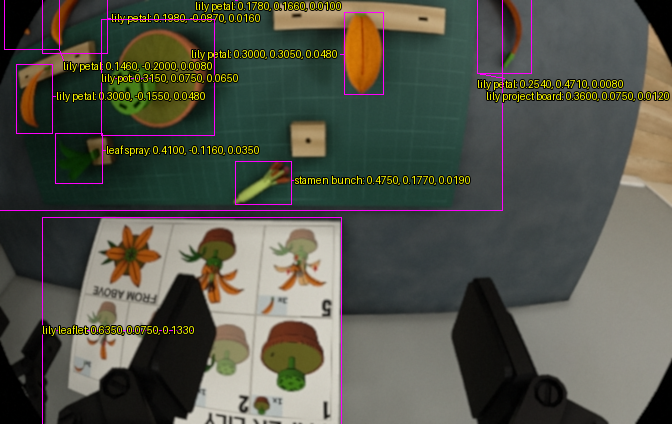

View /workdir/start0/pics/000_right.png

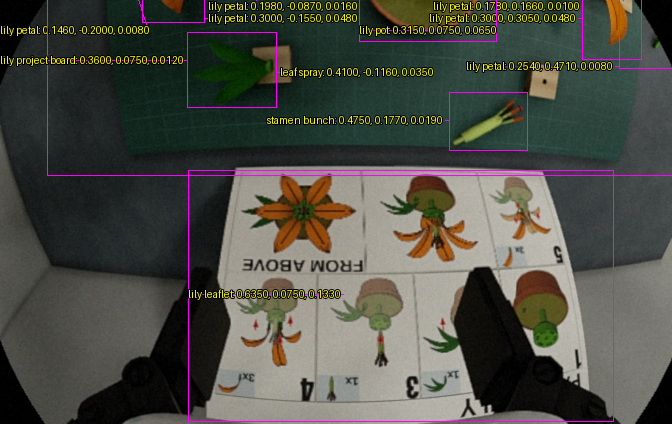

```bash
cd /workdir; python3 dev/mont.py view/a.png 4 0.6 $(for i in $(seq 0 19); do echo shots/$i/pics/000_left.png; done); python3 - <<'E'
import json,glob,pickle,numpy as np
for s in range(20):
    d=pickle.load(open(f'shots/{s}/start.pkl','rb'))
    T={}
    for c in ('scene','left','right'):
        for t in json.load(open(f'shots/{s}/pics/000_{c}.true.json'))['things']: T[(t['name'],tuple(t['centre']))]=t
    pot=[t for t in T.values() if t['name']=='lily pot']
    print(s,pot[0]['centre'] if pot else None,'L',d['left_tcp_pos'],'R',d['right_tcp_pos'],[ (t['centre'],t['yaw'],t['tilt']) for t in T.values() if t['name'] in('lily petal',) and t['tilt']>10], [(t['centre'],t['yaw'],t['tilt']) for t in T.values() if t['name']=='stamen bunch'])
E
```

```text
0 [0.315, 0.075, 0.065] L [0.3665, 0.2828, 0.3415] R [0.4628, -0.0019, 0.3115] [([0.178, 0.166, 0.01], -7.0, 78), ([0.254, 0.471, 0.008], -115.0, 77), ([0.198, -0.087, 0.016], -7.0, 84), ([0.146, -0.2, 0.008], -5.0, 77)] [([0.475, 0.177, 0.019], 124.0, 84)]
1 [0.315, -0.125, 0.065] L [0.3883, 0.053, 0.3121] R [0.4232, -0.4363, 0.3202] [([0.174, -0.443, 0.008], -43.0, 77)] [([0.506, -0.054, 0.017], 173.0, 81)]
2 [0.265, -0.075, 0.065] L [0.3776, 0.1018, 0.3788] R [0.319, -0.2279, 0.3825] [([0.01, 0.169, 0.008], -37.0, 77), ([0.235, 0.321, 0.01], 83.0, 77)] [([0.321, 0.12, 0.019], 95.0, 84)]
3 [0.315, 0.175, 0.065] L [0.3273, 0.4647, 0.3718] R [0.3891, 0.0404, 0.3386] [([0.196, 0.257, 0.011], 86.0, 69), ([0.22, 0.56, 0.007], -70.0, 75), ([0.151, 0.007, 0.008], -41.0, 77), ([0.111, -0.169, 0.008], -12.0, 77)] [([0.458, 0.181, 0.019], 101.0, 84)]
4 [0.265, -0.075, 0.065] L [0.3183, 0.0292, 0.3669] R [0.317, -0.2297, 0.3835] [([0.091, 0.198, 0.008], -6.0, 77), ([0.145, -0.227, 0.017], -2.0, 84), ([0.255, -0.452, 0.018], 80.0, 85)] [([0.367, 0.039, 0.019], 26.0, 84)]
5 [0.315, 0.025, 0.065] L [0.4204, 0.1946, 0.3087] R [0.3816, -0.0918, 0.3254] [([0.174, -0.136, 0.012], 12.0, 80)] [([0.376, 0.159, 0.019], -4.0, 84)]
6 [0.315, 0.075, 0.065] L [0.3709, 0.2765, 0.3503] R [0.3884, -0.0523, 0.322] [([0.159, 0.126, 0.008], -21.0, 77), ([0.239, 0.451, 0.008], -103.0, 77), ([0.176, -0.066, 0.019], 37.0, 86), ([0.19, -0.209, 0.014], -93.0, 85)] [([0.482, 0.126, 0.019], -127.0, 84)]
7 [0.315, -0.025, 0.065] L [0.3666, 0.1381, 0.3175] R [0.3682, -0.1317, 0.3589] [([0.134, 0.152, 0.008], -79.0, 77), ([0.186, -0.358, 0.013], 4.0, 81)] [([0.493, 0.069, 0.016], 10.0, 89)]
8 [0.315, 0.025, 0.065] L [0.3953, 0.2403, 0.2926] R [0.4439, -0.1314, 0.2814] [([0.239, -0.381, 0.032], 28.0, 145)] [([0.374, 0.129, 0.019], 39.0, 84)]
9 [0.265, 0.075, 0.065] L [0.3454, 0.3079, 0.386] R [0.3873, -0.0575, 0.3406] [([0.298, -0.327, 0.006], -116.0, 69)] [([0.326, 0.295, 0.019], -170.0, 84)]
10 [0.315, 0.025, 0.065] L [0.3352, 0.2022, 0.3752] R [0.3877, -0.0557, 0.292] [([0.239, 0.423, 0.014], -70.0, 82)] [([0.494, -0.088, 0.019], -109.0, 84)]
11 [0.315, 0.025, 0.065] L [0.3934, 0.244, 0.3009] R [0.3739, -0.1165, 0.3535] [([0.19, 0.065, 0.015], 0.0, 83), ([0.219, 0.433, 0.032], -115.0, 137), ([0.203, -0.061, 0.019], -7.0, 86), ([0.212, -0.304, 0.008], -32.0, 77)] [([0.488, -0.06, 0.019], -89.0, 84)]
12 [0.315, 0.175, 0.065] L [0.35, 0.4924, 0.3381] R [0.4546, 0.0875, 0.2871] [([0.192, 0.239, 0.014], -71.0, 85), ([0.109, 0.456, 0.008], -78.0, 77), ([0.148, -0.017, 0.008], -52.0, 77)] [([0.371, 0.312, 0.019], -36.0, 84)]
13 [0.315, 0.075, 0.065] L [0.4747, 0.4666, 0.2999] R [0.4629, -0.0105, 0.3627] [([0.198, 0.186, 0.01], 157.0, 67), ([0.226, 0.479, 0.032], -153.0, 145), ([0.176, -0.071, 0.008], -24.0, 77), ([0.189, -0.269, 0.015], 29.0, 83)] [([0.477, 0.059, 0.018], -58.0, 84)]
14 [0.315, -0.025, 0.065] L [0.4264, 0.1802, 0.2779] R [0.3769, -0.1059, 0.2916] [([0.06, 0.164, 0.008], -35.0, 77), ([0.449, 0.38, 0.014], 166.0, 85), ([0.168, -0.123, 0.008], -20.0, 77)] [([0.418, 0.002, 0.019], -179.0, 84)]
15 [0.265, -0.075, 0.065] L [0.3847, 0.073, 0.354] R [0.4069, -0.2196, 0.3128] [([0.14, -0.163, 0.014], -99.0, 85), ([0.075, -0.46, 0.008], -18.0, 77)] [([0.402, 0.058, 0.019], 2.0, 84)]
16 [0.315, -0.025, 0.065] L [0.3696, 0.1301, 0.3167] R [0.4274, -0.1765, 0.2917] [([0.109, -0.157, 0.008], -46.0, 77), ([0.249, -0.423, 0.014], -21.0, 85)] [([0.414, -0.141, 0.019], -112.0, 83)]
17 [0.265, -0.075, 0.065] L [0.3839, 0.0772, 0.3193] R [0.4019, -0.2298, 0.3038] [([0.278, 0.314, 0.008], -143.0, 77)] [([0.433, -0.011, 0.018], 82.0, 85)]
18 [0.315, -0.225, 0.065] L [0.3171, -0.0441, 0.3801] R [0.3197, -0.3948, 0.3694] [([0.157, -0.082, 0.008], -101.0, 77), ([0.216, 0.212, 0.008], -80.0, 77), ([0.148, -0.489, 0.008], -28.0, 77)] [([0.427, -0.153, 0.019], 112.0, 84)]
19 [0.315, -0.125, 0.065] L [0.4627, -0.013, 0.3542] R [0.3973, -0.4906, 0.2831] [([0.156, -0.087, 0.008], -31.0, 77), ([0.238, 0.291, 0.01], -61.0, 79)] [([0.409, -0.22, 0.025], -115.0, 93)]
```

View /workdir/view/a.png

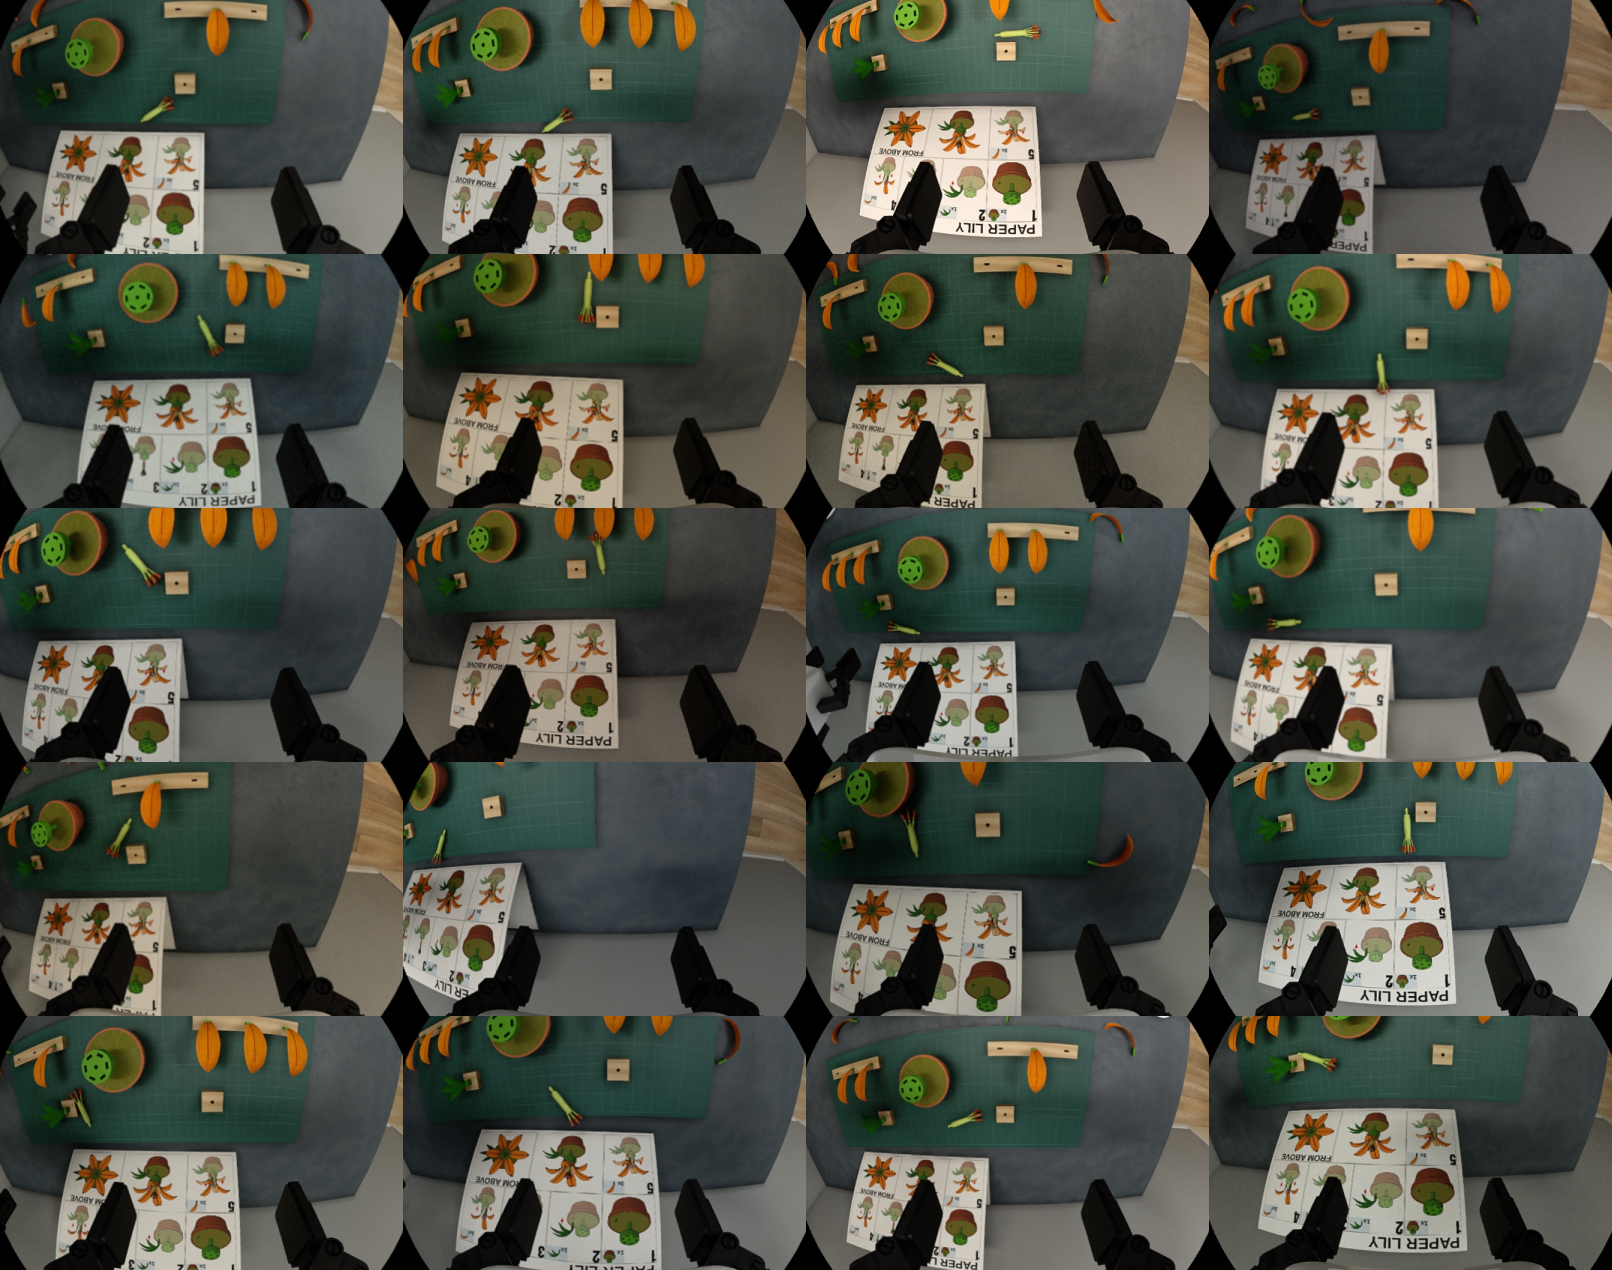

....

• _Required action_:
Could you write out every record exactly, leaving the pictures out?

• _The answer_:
View /workdir/start0/pics/000_right.png


```bash
cd /workdir; python3 dev/mont.py view/a.png 4 0.6 $(for i in $(seq 0 19); do echo shots/$i/pics/000_left.png; done); python3 - <<'E'
import json,glob,pickle,numpy as np
for s in range(20):
    d=pickle.load(open(f'shots/{s}/start.pkl','rb'))
    T={}
    for c in ('scene','left','right'):
        for t in json.load(open(f'shots/{s}/pics/000_{c}.true.json'))['things']: T[(t['name'],tuple(t['centre']))]=t
    pot=[t for t in T.values() if t['name']=='lily pot']
    print(s,pot[0]['centre'] if pot else None,'L',d['left_tcp_pos'],'R',d['right_tcp_pos'],[ (t['centre'],t['yaw'],t['tilt']) for t in T.values() if t['name'] in('lily petal',) and t['tilt']>10], [(t['centre'],t['yaw'],t['tilt']) for t in T.values() if t['name']=='stamen bunch'])
E
```

```text
0 [0.315, 0.075, 0.065] L [0.3665, 0.2828, 0.3415] R [0.4628, -0.0019, 0.3115] [([0.178, 0.166, 0.01], -7.0, 78), ([0.254, 0.471, 0.008], -115.0, 77), ([0.198, -0.087, 0.016], -7.0, 84), ([0.146, -0.2, 0.008], -5.0, 77)] [([0.475, 0.177, 0.019], 124.0, 84)]
1 [0.315, -0.125, 0.065] L [0.3883, 0.053, 0.3121] R [0.4232, -0.4363, 0.3202] [([0.174, -0.443, 0.008], -43.0, 77)] [([0.506, -0.054, 0.017], 173.0, 81)]
2 [0.265, -0.075, 0.065] L [0.3776, 0.1018, 0.3788] R [0.319, -0.2279, 0.3825] [([0.01, 0.169, 0.008], -37.0, 77), ([0.235, 0.321, 0.01], 83.0, 77)] [([0.321, 0.12, 0.019], 95.0, 84)]
3 [0.315, 0.175, 0.065] L [0.3273, 0.4647, 0.3718] R [0.3891, 0.0404, 0.3386] [([0.196, 0.257, 0.011], 86.0, 69), ([0.22, 0.56, 0.007], -70.0, 75), ([0.151, 0.007, 0.008], -41.0, 77), ([0.111, -0.169, 0.008], -12.0, 77)] [([0.458, 0.181, 0.019], 101.0, 84)]
4 [0.265, -0.075, 0.065] L [0.3183, 0.0292, 0.3669] R [0.317, -0.2297, 0.3835] [([0.091, 0.198, 0.008], -6.0, 77), ([0.145, -0.227, 0.017], -2.0, 84), ([0.255, -0.452, 0.018], 80.0, 85)] [([0.367, 0.039, 0.019], 26.0, 84)]
5 [0.315, 0.025, 0.065] L [0.4204, 0.1946, 0.3087] R [0.3816, -0.0918, 0.3254] [([0.174, -0.136, 0.012], 12.0, 80)] [([0.376, 0.159, 0.019], -4.0, 84)]
6 [0.315, 0.075, 0.065] L [0.3709, 0.2765, 0.3503] R [0.3884, -0.0523, 0.322] [([0.159, 0.126, 0.008], -21.0, 77), ([0.239, 0.451, 0.008], -103.0, 77), ([0.176, -0.066, 0.019], 37.0, 86), ([0.19, -0.209, 0.014], -93.0, 85)] [([0.482, 0.126, 0.019], -127.0, 84)]
7 [0.315, -0.025, 0.065] L [0.3666, 0.1381, 0.3175] R [0.3682, -0.1317, 0.3589] [([0.134, 0.152, 0.008], -79.0, 77), ([0.186, -0.358, 0.013], 4.0, 81)] [([0.493, 0.069, 0.016], 10.0, 89)]
8 [0.315, 0.025, 0.065] L [0.3953, 0.2403, 0.2926] R [0.4439, -0.1314, 0.2814] [([0.239, -0.381, 0.032], 28.0, 145)] [([0.374, 0.129, 0.019], 39.0, 84)]
9 [0.265, 0.075, 0.065] L [0.3454, 0.3079, 0.386] R [0.3873, -0.0575, 0.3406] [([0.298, -0.327, 0.006], -116.0, 69)] [([0.326, 0.295, 0.019], -170.0, 84)]
10 [0.315, 0.025, 0.065] L [0.3352, 0.2022, 0.3752] R [0.3877, -0.0557, 0.292] [([0.239, 0.423, 0.014], -70.0, 82)] [([0.494, -0.088, 0.019], -109.0, 84)]
11 [0.315, 0.025, 0.065] L [0.3934, 0.244, 0.3009] R [0.3739, -0.1165, 0.3535] [([0.19, 0.065, 0.015], 0.0, 83), ([0.219, 0.433, 0.032], -115.0, 137), ([0.203, -0.061, 0.019], -7.0, 86), ([0.212, -0.304, 0.008], -32.0, 77)] [([0.488, -0.06, 0.019], -89.0, 84)]
12 [0.315, 0.175, 0.065] L [0.35, 0.4924, 0.3381] R [0.4546, 0.0875, 0.2871] [([0.192, 0.239, 0.014], -71.0, 85), ([0.109, 0.456, 0.008], -78.0, 77), ([0.148, -0.017, 0.008], -52.0, 77)] [([0.371, 0.312, 0.019], -36.0, 84)]
13 [0.315, 0.075, 0.065] L [0.4747, 0.4666, 0.2999] R [0.4629, -0.0105, 0.3627] [([0.198, 0.186, 0.01], 157.0, 67), ([0.226, 0.479, 0.032], -153.0, 145), ([0.176, -0.071, 0.008], -24.0, 77), ([0.189, -0.269, 0.015], 29.0, 83)] [([0.477, 0.059, 0.018], -58.0, 84)]
14 [0.315, -0.025, 0.065] L [0.4264, 0.1802, 0.2779] R [0.3769, -0.1059, 0.2916] [([0.06, 0.164, 0.008], -35.0, 77), ([0.449, 0.38, 0.014], 166.0, 85), ([0.168, -0.123, 0.008], -20.0, 77)] [([0.418, 0.002, 0.019], -179.0, 84)]
15 [0.265, -0.075, 0.065] L [0.3847, 0.073, 0.354] R [0.4069, -0.2196, 0.3128] [([0.14, -0.163, 0.014], -99.0, 85), ([0.075, -0.46, 0.008], -18.0, 77)] [([0.402, 0.058, 0.019], 2.0, 84)]
16 [0.315, -0.025, 0.065] L [0.3696, 0.1301, 0.3167] R [0.4274, -0.1765, 0.2917] [([0.109, -0.157, 0.008], -46.0, 77), ([0.249, -0.423, 0.014], -21.0, 85)] [([0.414, -0.141, 0.019], -112.0, 83)]
17 [0.265, -0.075, 0.065] L [0.3839, 0.0772, 0.3193] R [0.4019, -0.2298, 0.3038] [([0.278, 0.314, 0.008], -143.0, 77)] [([0.433, -0.011, 0.018], 82.0, 85)]
18 [0.315, -0.225, 0.065] L [0.3171, -0.0441, 0.3801] R [0.3197, -0.3948, 0.3694] [([0.157, -0.082, 0.008], -101.0, 77), ([0.216, 0.212, 0.008], -80.0, 77), ([0.148, -0.489, 0.008], -28.0, 77)] [([0.427, -0.153, 0.019], 112.0, 84)]
19 [0.315, -0.125, 0.065] L [0.4627, -0.013, 0.3542] R [0.3973, -0.4906, 0.2831] [([0.156, -0.087, 0.008], -31.0, 77), ([0.238, 0.291, 0.01], -61.0, 79)] [([0.409, -0.22, 0.025], -115.0, 93)]
```

View /workdir/view/a.png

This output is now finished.